The familiar succession of clanks, rattles, and thumps followed as the hook-up men clipped the launching bar on the Tomcat's nose gear to the catapult shuttle ? riding in its slot on the flight deck. The catapult officer waved his green-filtered flashlight horizontally, signaling Tombstone to bring his throttles up to military power.
He checked the control stick and rudder pedals: Father, Son, Holy Ghost, Amen. All correct. The cat officer signaled again, up and down this time. Tombstone responded by sending the throttle the final notch forward to full burner, then switched on his navigation and running lights. The green light shone from the carrier island.
'They're givin' us the word, Stoney!' Snowball said.

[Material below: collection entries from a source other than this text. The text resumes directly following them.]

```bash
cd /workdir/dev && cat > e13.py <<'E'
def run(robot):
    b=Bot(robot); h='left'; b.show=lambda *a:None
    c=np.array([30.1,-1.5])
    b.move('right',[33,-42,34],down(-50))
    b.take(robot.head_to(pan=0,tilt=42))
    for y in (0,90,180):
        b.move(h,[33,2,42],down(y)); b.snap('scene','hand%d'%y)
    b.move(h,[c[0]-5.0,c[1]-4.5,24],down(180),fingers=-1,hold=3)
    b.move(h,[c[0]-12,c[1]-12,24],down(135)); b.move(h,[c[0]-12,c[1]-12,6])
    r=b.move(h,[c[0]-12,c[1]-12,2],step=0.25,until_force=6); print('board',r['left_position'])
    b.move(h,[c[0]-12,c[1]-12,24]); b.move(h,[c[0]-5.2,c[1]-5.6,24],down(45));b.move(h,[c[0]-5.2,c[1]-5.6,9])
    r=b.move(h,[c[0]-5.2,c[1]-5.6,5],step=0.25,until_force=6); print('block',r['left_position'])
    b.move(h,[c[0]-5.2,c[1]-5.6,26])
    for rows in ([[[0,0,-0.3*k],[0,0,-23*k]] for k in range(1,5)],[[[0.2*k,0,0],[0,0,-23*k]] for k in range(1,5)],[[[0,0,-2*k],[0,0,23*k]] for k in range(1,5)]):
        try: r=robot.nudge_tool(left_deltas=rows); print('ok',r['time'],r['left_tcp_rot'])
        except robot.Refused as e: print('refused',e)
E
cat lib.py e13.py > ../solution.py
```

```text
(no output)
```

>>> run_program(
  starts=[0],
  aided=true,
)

'Hang onto your stomach, Snowball. It's go. Go!'
The deck officer touched his light to the deck, then raised it, pointing off the bow. There was a second's pause, and then the Tomcat slammed forward into the night.
DAY FIVE
CHAPTER 22
The first blow fell against the island of Yo-do, a rocky islet twelve miles off the Korean coast. There was little of interest there: a fishing village, a small military base ? and the seaward-facing radar arrays for Yo-do's SAM sites.
At 0048 hours, the base went on full alert. The jamming which had been fogging Yo-do's radar for the past several days had cleared, and in the unaccustomed clarity a number of targets could be made out to the east, crossing into North Korean airspace.
Word was flashed back to Wonsan, and from there to P'yongyang. Uncertainty about American reactions to the Wonsan crisis was now resolved. It was evident now that the Yankees planned to strike at North Korea with a seaborne air strike, similar to the nightmare F-111 raid they'd mounted against Libya in 1986.
Yo-do's main radar arrays tracked the oncoming Americans. The smaller tracking radars used to direct the SAM batteries switched on, picking their targets.
Minutes later death fell, unheralded and unsuspected, from the skies, shredding the concave latticeworks of the Korean radar antennae in the searing detonation of missile warheads, each packing 145 pounds of high explosive.
The HARM AGM-88A had been launched from Navy carrier aircraft against Libyan radar sites in 1986, where it had proved its worth against Qaddafi's SAMs. Each HARM ? A High-speed Anti-Radiation Missile ? was over thirteen feet long and weighed nearly eight hundred pounds. The only weapon ever carried by the Navy's EA-6B electronic warfare Prowler, it had a range of eighty nautical miles and a radar profile so narrow the Korean operators literally never knew what hit them.
Minutes after the destruction of Yo-do's radar eyes, similar outposts on the Kolmo Peninsula, on Sin-do outside of Wonsan Harbor, and on the rugged coasts north and south of Wonsan itself all vanished in savage explosions as their own radar emissions called down the death which hurtled in at nearly Mach 1.
The explosions were still echoing across the waters of Wonsan Harbor when the air armada assembled above the Yonghung Man completed its refueling from orbiting tankers and began descending on the Korean coast.